No. They all get hit. The 90% tree mortality rate in infested areas is not a misprint. We have literally entire mountainsides full of dead trees in Colorado right now. One good hard winter would clear it up, but we haven't had one in a good decade.
10 posted on
05/15/2008 9:10:35 AM PDT by
CowboyJay
(There's always 2012...)
To: svcw; colorcountry; marsh2; EggsAckley; Concho; editor-surveyor
They may be faster on unhealthy trees, but kill healthy ones too.

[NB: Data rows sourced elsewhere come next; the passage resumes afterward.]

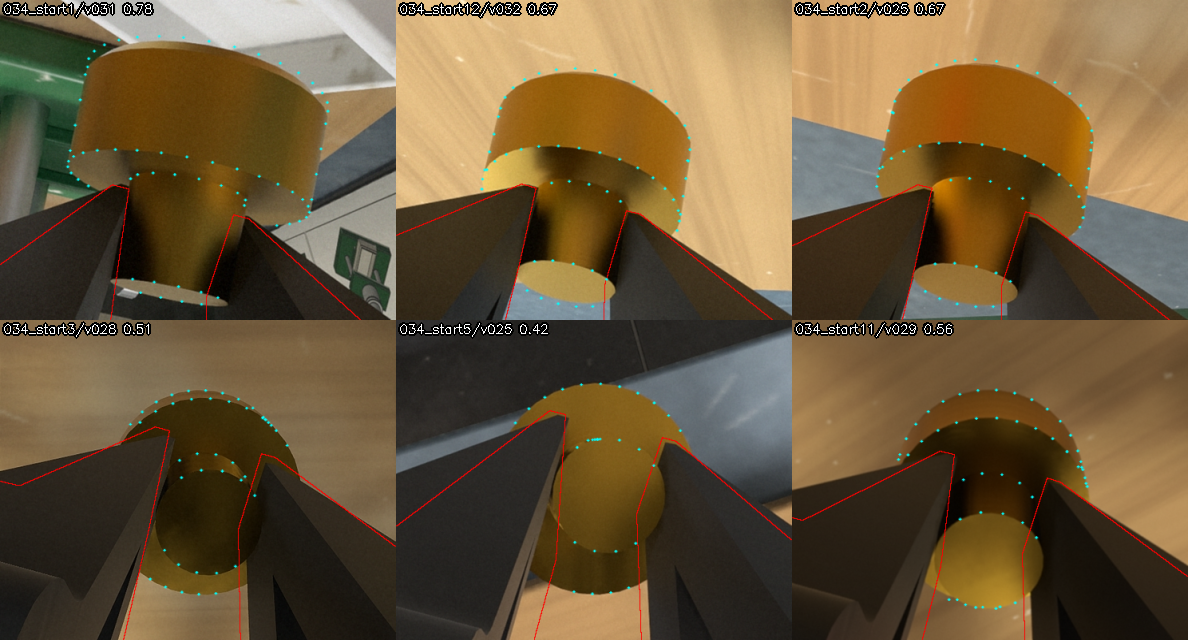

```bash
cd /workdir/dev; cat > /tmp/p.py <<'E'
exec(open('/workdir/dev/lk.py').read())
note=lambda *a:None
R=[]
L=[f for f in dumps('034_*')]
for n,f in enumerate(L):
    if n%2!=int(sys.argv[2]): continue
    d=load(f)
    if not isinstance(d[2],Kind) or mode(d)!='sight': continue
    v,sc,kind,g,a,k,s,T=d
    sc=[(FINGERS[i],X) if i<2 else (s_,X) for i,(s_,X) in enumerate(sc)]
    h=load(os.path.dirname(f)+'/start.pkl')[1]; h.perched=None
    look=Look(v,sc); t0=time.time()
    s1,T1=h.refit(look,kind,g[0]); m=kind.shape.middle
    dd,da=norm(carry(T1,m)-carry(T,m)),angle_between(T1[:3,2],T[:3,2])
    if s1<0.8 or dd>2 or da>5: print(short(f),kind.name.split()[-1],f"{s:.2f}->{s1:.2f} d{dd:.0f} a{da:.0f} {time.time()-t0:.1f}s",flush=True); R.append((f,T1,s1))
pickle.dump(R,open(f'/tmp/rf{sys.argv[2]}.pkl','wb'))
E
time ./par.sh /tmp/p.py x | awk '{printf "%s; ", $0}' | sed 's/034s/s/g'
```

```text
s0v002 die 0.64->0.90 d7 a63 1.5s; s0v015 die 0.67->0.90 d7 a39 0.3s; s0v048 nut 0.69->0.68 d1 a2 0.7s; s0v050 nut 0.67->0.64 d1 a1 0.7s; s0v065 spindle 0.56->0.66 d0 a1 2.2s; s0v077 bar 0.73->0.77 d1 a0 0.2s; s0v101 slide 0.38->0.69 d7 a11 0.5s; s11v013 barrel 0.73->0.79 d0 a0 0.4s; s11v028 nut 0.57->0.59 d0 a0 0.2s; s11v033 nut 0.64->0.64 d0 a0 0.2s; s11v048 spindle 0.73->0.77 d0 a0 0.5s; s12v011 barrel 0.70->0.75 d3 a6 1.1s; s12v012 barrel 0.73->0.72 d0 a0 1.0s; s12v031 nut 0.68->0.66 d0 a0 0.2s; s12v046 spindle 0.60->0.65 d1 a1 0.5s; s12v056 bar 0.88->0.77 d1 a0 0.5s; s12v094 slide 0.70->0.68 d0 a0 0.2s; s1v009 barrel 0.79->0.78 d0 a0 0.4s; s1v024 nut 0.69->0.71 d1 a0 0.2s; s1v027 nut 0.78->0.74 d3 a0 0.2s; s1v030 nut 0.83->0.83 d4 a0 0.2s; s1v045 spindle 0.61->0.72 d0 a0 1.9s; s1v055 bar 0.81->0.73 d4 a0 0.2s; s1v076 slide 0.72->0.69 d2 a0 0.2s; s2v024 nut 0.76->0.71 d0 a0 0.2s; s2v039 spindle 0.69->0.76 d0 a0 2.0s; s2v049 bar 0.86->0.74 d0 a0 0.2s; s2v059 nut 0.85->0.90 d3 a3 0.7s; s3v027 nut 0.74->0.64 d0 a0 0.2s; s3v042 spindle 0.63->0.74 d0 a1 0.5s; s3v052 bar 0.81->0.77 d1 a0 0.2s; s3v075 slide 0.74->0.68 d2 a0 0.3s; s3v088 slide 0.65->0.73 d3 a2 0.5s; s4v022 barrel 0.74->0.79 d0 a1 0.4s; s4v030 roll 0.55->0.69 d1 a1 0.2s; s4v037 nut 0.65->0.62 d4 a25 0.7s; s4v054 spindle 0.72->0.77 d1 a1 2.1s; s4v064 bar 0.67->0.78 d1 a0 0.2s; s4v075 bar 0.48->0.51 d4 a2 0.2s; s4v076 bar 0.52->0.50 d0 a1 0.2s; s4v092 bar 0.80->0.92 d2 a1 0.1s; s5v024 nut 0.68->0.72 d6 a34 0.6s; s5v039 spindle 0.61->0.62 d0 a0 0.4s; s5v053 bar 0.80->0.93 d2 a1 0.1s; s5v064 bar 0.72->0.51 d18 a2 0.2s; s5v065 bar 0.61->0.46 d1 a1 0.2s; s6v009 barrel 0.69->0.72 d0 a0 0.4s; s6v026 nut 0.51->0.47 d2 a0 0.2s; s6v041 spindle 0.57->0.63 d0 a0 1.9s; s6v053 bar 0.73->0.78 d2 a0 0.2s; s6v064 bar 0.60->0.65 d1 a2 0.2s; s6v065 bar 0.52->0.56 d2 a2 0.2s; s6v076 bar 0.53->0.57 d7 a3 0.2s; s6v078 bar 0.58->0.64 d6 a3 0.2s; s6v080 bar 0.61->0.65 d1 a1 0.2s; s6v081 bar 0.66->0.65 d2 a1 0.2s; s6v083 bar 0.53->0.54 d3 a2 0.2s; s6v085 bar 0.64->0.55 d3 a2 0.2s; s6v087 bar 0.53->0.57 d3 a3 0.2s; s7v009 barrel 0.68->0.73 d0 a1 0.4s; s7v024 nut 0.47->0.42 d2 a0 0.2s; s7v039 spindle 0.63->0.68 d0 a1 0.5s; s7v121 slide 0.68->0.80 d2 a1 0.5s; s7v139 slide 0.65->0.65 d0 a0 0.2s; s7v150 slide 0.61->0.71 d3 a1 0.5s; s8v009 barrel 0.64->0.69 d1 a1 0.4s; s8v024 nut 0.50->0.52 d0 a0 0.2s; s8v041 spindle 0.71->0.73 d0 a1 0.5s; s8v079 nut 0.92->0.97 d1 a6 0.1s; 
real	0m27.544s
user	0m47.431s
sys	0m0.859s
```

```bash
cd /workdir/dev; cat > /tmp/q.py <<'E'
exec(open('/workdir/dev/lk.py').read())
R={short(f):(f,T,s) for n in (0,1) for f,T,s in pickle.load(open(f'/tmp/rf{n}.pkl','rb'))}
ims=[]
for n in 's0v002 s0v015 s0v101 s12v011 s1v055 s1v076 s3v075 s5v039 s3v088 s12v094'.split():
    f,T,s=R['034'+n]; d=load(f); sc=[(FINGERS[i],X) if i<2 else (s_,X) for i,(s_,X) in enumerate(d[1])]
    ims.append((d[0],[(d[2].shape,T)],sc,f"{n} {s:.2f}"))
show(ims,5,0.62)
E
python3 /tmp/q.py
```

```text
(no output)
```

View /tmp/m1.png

Never seen that they eat on dead wood.
picture from colorcountry
11 posted on
05/15/2008 9:15:34 AM PDT by
george76
(Ward Churchill : Fake Indian, Fake Scholarship, and Fake Art)
To: svcw
When I lived in the mountains I was told by the tree cutter that the beetles only attack unhealthy trees.That "used" to be true before Colorado underwent a 10-year drought when all the trees got stressed from lack of water making all of them ripe for the pickings.
To: svcw
"
I was told by the tree cutter that the beetles only attack unhealthy trees." Not so. Their attack is certainly more devastating on a tree that has a poor water supply, but without the beetle, the tree would live on for decades.
20 posted on
05/15/2008 2:17:59 PM PDT by
editor-surveyor
(Jimmy Carter is the skidmark in the panties of American History)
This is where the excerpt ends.